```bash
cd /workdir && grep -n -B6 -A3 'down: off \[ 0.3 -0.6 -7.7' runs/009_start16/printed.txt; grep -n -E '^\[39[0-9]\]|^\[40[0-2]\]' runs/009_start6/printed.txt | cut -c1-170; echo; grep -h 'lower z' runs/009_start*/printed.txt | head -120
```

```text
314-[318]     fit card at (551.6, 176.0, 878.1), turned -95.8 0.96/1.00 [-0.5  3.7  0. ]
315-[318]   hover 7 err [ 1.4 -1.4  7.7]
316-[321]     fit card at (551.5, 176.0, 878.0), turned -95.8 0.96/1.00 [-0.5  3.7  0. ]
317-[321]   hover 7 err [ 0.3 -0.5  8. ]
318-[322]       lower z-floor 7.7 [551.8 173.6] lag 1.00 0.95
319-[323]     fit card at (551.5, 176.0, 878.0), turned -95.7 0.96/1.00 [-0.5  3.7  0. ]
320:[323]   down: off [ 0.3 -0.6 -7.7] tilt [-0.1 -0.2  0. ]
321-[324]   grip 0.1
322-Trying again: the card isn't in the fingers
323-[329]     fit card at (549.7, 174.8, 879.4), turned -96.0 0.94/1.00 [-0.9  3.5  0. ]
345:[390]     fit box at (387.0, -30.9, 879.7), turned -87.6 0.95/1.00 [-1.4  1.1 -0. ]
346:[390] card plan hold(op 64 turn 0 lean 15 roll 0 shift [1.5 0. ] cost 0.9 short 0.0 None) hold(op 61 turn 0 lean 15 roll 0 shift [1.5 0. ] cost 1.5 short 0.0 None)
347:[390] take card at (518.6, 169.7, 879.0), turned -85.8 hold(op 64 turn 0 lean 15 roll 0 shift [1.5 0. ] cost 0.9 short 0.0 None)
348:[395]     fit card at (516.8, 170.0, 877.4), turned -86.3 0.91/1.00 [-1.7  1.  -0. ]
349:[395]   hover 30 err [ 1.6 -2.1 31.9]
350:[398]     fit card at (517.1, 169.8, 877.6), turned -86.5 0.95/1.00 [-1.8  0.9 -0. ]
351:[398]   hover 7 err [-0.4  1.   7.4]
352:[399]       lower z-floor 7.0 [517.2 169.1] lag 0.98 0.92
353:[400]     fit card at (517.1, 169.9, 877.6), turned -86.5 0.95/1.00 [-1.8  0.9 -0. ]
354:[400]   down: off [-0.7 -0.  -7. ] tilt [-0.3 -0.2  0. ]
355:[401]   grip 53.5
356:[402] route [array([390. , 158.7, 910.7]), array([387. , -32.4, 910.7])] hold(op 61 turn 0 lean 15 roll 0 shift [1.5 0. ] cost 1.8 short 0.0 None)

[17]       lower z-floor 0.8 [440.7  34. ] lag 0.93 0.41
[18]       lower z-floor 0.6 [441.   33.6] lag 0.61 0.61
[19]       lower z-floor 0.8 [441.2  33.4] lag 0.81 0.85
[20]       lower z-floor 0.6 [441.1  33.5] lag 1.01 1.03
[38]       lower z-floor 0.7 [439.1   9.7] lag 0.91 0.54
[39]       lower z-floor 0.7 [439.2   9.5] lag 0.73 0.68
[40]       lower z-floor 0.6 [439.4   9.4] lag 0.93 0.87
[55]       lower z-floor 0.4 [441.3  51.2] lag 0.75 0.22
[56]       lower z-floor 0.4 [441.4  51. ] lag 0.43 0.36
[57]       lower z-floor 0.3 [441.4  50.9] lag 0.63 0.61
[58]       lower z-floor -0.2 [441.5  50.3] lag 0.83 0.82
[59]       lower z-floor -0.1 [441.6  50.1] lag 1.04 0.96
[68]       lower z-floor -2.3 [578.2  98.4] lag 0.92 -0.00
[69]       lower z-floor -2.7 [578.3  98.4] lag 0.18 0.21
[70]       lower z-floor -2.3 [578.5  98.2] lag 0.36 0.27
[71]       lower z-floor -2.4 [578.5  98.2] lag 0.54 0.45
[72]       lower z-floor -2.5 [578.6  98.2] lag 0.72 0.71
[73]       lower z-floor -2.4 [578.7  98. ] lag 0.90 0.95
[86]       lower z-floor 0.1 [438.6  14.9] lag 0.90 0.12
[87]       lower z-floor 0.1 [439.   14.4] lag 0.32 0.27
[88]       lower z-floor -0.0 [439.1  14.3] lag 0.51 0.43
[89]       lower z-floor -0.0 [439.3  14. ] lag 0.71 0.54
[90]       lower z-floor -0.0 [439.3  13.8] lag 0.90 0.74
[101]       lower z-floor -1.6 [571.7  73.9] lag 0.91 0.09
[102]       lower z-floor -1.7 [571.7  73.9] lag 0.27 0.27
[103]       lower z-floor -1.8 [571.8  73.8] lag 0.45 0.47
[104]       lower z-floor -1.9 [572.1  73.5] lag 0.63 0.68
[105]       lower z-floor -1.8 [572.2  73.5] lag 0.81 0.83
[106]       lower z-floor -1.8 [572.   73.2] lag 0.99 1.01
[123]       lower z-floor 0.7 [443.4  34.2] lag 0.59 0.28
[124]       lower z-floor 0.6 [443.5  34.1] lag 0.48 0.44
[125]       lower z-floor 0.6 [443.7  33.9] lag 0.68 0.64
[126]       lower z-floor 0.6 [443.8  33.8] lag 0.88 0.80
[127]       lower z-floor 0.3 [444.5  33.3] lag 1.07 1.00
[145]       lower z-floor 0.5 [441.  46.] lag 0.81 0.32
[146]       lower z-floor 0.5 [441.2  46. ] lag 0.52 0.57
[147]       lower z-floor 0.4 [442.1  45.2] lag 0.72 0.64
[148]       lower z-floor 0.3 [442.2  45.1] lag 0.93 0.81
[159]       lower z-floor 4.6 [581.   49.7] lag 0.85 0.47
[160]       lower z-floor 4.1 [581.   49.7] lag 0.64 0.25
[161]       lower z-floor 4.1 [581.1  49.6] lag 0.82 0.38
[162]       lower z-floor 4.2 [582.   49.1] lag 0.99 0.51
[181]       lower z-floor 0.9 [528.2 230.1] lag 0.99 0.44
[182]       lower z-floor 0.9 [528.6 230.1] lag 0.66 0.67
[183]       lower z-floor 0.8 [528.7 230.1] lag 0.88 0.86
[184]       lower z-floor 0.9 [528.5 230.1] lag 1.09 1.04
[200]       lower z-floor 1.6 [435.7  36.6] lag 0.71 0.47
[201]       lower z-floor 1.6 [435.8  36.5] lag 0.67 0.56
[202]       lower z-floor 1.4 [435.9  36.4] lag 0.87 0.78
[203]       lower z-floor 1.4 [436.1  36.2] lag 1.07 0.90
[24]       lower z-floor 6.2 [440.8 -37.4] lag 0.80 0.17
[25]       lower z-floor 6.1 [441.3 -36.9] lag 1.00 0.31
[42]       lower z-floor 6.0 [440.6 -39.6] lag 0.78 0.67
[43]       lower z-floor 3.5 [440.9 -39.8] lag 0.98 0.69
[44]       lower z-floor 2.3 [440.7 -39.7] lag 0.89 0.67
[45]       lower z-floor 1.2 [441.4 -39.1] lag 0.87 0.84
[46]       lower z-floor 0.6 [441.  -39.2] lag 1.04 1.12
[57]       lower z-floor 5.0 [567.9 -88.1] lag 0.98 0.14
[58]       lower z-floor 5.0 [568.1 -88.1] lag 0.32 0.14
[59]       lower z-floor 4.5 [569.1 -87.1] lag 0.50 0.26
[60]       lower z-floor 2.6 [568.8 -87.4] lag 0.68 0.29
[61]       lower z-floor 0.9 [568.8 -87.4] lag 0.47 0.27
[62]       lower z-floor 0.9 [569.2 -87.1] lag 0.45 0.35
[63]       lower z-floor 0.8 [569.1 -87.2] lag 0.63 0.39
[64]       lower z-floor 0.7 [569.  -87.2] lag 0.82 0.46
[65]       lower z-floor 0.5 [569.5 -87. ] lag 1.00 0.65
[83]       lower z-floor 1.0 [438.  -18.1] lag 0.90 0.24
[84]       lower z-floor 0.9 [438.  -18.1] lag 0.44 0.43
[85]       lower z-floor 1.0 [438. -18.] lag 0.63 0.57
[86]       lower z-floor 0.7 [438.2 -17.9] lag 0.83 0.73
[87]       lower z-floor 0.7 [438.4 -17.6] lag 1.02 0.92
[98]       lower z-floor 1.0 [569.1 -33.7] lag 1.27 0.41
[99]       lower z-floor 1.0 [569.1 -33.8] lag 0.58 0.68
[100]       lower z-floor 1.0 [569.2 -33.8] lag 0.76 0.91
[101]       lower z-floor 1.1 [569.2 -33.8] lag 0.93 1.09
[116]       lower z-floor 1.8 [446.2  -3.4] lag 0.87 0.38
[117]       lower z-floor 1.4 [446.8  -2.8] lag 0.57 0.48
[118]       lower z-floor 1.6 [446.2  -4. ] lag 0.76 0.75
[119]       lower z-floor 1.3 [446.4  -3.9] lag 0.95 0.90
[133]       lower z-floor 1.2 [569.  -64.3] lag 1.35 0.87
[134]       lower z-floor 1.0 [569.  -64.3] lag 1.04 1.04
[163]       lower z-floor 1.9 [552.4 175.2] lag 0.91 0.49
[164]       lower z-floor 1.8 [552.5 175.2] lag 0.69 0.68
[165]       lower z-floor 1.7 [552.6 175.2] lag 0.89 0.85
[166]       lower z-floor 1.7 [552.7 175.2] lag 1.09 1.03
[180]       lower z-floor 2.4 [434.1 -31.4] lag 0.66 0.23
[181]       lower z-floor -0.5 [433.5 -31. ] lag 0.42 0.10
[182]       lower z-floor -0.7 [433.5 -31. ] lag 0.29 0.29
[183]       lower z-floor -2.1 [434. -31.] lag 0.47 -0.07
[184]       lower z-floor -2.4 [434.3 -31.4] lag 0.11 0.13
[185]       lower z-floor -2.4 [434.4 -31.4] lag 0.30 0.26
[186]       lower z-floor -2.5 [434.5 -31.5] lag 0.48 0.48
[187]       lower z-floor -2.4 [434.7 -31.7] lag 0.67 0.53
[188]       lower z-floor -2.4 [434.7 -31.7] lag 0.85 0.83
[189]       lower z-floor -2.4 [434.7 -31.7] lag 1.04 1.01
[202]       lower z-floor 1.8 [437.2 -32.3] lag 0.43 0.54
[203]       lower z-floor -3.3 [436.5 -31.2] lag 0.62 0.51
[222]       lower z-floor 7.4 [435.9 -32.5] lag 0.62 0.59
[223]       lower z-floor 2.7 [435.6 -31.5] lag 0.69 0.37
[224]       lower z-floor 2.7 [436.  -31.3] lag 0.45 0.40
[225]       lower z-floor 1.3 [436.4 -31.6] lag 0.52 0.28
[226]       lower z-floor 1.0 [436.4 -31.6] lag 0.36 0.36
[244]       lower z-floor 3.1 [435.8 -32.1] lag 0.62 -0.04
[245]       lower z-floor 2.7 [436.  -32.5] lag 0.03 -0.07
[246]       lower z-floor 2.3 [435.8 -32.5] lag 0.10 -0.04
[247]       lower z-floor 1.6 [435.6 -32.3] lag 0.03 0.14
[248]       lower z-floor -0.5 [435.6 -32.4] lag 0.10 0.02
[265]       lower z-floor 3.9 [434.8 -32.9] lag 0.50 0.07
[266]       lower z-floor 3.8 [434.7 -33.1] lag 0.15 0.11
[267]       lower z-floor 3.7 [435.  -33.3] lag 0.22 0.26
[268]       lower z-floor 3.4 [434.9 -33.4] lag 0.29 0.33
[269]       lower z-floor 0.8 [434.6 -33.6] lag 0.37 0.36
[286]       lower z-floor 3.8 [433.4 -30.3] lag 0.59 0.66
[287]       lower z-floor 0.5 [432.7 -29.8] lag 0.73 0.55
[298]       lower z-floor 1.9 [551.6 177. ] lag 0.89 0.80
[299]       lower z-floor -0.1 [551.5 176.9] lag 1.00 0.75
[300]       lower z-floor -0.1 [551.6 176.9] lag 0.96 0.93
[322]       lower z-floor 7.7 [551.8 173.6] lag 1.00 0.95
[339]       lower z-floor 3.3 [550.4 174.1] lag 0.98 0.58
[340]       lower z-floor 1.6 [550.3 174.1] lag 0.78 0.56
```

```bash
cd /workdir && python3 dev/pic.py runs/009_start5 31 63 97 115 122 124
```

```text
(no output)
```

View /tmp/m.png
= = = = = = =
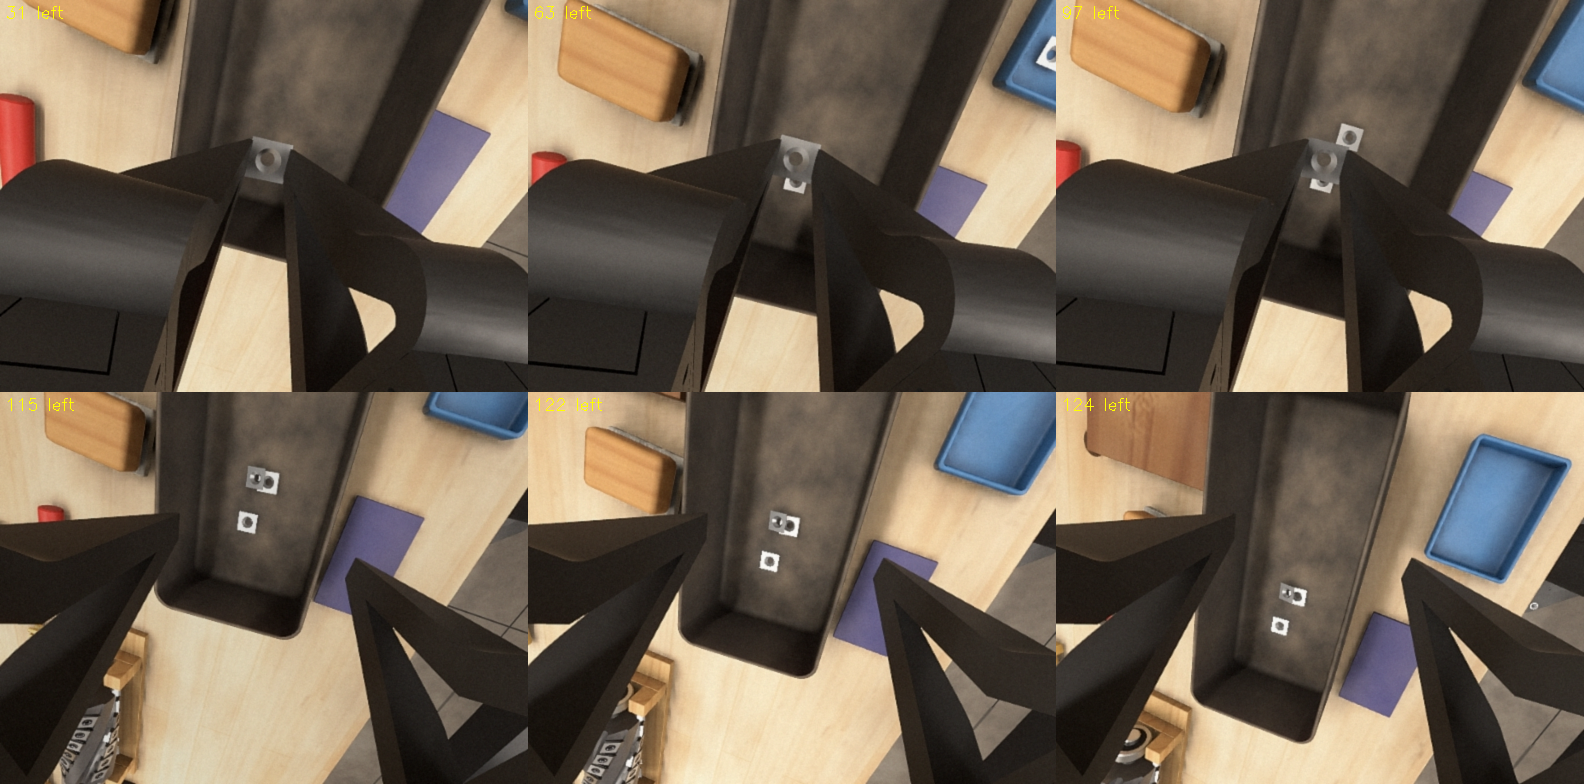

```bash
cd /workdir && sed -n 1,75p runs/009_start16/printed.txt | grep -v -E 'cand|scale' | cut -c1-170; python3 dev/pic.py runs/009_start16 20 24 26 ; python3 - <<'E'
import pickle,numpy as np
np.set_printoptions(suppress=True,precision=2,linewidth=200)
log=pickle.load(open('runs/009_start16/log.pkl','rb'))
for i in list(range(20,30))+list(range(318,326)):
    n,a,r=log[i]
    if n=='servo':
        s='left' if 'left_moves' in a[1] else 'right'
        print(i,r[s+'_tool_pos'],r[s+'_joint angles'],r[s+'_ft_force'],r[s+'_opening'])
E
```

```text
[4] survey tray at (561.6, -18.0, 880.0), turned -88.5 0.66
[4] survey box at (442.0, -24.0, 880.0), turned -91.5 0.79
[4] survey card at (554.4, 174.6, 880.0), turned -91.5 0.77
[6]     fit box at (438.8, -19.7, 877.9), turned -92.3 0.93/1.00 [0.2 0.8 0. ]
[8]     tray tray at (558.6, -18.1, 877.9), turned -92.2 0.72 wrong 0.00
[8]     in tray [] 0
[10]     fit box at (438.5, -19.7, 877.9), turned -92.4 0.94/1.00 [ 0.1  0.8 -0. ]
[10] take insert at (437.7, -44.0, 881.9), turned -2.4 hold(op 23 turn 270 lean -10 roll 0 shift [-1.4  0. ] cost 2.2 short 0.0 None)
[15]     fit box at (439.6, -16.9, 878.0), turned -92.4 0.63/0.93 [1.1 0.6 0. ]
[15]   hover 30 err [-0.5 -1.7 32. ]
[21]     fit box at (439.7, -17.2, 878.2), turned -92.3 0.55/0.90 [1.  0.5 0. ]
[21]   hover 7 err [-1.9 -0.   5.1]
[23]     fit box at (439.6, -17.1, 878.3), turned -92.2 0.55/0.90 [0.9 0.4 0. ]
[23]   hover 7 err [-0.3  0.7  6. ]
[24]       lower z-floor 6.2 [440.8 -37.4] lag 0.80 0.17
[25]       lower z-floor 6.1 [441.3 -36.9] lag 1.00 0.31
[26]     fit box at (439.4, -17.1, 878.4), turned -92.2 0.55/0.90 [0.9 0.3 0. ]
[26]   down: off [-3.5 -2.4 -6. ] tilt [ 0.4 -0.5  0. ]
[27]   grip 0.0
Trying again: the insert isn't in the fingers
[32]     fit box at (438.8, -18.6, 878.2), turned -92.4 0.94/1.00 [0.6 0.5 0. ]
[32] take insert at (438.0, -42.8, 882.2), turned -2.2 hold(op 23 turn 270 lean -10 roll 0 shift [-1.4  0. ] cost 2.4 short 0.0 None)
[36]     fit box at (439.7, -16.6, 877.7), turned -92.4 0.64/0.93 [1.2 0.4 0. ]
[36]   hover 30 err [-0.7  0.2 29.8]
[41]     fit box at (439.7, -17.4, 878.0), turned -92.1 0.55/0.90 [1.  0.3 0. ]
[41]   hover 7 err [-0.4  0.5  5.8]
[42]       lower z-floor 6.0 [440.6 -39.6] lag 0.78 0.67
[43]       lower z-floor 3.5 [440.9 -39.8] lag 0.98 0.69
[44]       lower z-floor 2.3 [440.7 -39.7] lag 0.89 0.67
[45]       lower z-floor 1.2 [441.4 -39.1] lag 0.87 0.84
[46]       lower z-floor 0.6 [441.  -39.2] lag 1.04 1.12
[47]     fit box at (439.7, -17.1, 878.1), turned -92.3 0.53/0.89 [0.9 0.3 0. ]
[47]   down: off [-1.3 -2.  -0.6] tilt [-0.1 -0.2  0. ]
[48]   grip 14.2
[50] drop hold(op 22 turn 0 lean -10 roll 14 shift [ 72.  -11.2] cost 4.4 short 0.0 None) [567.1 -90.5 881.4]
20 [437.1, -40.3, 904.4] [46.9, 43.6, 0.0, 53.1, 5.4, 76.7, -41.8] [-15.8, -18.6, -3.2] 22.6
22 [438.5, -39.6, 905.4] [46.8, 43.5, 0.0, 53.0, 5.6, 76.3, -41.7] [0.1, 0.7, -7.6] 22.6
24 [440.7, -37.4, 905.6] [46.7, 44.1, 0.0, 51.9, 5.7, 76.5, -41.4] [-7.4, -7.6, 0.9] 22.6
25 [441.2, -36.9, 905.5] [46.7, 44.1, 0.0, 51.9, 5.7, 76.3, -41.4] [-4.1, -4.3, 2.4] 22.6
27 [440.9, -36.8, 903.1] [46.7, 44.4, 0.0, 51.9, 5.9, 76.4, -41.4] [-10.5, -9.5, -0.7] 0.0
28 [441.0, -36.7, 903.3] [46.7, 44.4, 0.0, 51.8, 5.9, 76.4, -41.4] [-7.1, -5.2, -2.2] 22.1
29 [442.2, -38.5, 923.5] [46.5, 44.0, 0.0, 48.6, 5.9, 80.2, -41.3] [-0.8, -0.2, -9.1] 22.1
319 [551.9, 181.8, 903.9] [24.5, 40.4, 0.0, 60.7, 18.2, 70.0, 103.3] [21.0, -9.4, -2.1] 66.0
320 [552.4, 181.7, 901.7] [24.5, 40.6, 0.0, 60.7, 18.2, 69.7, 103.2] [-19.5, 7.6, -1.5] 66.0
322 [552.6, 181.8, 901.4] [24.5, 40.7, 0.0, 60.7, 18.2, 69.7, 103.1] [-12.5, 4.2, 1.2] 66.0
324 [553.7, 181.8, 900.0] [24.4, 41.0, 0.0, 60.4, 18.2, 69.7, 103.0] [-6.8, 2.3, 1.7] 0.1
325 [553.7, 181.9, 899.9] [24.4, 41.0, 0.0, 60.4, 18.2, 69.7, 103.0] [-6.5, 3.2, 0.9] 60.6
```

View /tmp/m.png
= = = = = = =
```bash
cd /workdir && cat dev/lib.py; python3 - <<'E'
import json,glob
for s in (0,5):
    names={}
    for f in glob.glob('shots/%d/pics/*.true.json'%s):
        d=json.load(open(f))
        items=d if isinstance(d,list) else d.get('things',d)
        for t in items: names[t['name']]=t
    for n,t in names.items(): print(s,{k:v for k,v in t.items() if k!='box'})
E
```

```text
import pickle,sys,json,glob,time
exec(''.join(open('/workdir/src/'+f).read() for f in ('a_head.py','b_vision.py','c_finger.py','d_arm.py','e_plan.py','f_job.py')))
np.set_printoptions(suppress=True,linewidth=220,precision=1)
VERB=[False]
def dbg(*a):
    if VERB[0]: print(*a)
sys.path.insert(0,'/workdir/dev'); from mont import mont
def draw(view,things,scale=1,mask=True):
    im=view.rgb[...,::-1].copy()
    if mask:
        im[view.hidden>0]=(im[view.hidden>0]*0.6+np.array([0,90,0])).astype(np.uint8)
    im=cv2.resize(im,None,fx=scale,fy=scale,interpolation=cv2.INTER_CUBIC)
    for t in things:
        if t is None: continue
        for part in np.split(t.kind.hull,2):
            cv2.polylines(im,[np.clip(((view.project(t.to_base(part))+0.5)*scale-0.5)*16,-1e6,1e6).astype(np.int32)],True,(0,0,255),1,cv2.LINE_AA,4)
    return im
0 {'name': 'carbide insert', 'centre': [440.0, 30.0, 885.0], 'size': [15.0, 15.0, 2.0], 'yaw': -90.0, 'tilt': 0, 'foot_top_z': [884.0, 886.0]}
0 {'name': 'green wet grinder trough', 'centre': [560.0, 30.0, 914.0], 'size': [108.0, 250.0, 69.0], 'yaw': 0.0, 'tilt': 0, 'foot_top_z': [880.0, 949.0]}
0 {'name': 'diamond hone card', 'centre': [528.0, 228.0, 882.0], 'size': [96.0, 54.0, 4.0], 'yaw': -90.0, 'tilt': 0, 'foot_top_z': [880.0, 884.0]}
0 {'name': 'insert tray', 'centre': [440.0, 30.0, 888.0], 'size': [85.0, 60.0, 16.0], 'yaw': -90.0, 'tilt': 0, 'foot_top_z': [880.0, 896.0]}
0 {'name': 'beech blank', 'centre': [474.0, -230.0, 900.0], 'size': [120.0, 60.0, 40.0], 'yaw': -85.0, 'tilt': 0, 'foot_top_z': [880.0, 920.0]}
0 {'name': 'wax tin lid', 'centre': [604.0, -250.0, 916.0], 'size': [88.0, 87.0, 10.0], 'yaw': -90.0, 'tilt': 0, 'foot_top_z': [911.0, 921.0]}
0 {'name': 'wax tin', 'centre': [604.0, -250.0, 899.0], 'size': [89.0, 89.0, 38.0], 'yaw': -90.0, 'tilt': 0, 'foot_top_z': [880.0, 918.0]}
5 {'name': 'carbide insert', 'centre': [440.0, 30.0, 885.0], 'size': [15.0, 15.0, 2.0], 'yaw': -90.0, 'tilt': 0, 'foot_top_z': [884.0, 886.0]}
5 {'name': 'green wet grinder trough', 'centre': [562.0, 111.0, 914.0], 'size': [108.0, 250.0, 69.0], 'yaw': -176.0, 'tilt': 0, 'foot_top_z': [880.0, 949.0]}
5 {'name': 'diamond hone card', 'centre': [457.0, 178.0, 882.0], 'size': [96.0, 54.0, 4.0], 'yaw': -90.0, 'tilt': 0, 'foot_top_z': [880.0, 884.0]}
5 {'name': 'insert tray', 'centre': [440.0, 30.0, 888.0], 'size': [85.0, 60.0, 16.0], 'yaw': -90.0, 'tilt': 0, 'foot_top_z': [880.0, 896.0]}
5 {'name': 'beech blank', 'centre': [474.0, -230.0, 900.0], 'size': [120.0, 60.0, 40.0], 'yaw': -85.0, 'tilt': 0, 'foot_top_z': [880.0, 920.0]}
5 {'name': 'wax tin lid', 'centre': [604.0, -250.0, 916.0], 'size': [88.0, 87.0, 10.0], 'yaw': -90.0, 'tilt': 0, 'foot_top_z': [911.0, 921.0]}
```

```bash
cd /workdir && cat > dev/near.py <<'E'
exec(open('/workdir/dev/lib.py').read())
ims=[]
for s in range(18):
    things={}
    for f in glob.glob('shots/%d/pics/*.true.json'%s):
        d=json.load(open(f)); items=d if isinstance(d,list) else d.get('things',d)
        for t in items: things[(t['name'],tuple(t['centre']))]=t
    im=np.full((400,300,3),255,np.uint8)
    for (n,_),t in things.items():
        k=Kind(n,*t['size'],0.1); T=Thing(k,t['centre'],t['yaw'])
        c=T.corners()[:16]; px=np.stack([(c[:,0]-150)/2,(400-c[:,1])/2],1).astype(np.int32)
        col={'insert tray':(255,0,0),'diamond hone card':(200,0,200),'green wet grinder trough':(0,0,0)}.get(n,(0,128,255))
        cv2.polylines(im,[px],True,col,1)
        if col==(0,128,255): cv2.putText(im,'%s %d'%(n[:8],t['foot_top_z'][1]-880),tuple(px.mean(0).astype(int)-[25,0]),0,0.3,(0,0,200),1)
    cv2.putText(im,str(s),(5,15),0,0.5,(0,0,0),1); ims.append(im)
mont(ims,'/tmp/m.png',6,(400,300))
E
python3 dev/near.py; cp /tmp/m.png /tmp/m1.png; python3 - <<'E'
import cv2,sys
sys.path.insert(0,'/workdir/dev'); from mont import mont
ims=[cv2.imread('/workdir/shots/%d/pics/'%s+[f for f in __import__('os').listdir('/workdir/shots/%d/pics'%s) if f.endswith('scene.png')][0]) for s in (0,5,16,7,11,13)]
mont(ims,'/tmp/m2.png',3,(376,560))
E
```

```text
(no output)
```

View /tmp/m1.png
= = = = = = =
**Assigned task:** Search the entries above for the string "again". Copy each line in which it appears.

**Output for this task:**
322-Trying again: the card isn't in the fingers
Trying again: the insert isn't in the fingers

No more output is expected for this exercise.